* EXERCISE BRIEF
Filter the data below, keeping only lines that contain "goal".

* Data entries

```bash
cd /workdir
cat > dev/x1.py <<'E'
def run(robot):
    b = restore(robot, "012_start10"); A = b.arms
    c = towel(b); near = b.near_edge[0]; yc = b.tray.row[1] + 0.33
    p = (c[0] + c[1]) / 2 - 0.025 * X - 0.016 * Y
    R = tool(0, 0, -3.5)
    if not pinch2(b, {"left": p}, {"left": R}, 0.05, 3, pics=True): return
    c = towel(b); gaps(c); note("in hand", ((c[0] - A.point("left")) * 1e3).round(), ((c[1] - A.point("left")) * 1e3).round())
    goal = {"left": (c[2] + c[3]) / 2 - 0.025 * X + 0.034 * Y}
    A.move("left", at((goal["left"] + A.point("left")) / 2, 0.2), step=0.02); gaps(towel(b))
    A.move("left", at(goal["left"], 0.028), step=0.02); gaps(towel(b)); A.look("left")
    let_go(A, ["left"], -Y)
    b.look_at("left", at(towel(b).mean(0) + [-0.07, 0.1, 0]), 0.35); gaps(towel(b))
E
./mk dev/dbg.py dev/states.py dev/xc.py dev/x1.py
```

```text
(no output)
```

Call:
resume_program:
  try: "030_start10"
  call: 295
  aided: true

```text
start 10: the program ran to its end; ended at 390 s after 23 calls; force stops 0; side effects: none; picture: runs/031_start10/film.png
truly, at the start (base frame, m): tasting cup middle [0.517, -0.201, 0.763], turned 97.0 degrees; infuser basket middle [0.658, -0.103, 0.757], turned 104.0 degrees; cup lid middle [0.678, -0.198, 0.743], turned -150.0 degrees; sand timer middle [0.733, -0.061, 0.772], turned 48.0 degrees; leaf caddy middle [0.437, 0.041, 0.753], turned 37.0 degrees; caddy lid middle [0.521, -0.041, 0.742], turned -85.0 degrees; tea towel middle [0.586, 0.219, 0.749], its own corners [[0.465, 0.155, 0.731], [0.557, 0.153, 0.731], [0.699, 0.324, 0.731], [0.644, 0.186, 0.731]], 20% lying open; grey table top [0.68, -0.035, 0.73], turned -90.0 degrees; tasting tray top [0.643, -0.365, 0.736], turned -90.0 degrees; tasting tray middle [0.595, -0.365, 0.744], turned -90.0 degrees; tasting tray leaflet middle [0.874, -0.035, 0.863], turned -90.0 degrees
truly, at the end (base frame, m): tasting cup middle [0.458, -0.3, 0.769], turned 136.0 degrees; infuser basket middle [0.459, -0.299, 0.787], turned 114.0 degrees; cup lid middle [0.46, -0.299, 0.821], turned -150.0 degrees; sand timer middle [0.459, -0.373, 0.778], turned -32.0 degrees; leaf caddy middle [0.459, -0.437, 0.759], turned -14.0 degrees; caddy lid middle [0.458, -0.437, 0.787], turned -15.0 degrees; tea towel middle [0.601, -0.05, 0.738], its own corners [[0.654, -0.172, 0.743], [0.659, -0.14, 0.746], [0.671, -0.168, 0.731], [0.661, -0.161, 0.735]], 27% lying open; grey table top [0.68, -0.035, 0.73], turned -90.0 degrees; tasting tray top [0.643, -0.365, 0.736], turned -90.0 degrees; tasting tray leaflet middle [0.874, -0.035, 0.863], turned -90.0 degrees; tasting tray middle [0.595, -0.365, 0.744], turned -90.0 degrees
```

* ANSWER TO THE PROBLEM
    goal = {"left": (c[2] + c[3]) / 2 - 0.025 * X + 0.034 * Y}
    A.move("left", at((goal["left"] + A.point("left")) / 2, 0.2), step=0.02); gaps(towel(b))
    A.move("left", at(goal["left"], 0.028), step=0.02); gaps(towel(b)); A.look("left")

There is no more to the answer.